A review by barrosd12
Strangers in Their Own Land: Anger and Mourning on the American Right by Arlie Russell Hochschild

5.0

An exceptional treatise on the American South as it specifically relates to politics is what's on offer in Hochschild's hotly recommended book (in particular after the 2016 US elections). Hochschild couches herself in a highly approachable methodology for understanding that mercurial beast, the voter that votes against their own self-interest in favor of a "deep story". Understanding this dynamic is at the heart of understanding the wholesale rejection of so-called mainstream candidates in elections and the generational systems that have allowed entire cultures and regions to lay fallow. The analysis in the book, for the sake of both simplicity and driving home a deeper point is contained within rural Louisiana and the stories that Hochschild unearths are unimaginable to those of us that subscribe to the left-leaning belief that government should be working for the people in supporting them. What's most fascinating about this book and the reason I recommend it so highly is because of just how deeply I was forced to check my own preconceptions of the way I believe government and private sectors should work. This book is challenging, in the way that it demands understanding, or at least in Hochschild's case, empathy. I came away from it not particularly more empathetic to the supposed entreaties of a region of mostly people who believe they are not at the front of the line in favor of minorities, but rather with an understanding of how they came to think that way.
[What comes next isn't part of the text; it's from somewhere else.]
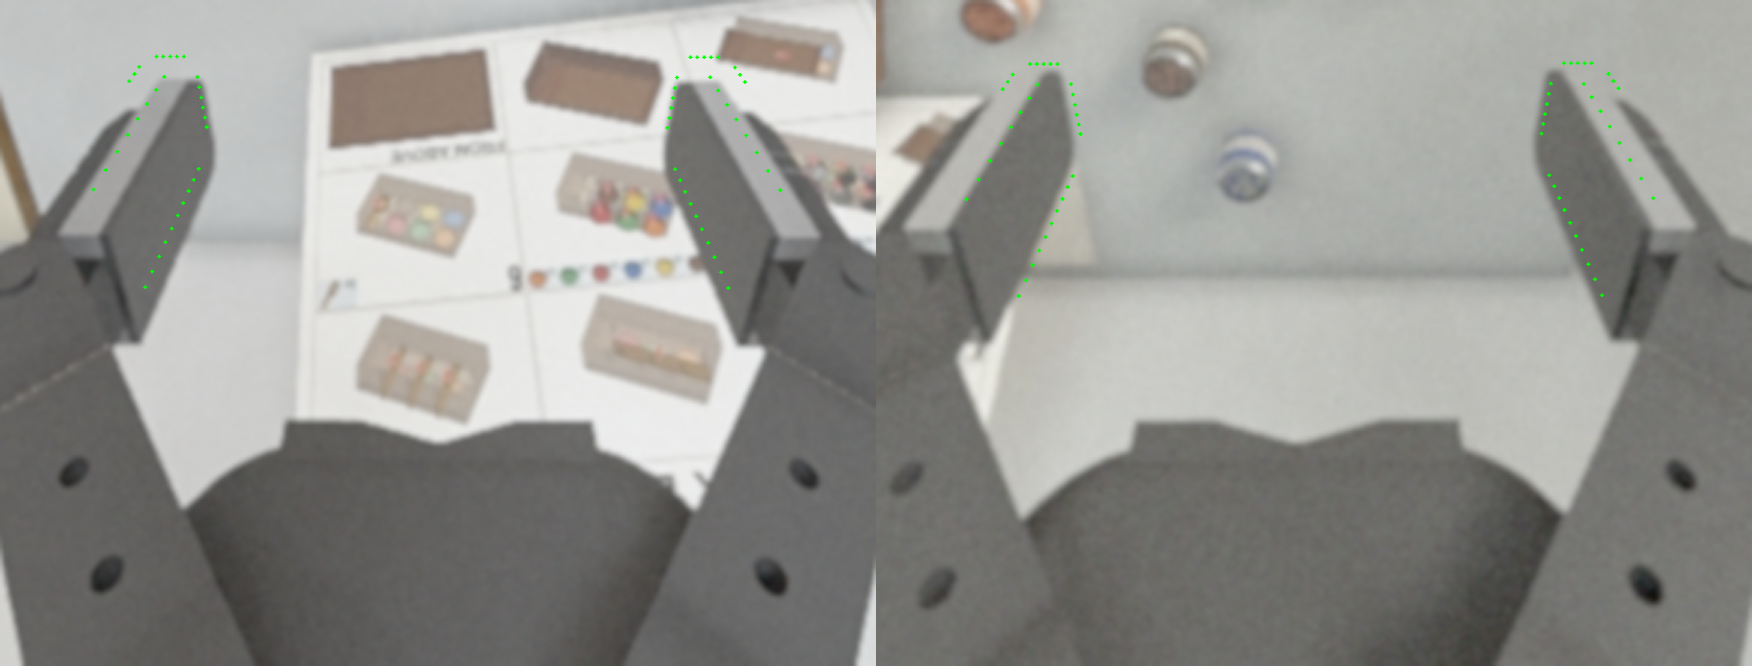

Perhaps the saddest event in the entire book revolves around a sinkhole in a remote parish in Louisiana - it brings together the absolute worst in private sector abuses with government non-intervention, leaving dozens of people to fend for themselves and even abandon their homes. But do they blame the companies? The state government? The party that continually reduces regulation? No. And in that way, you begin to see hyper-partisanship for the monster it truly is - some all-consuming nouveau religion whose only deity is money, power, and advancement.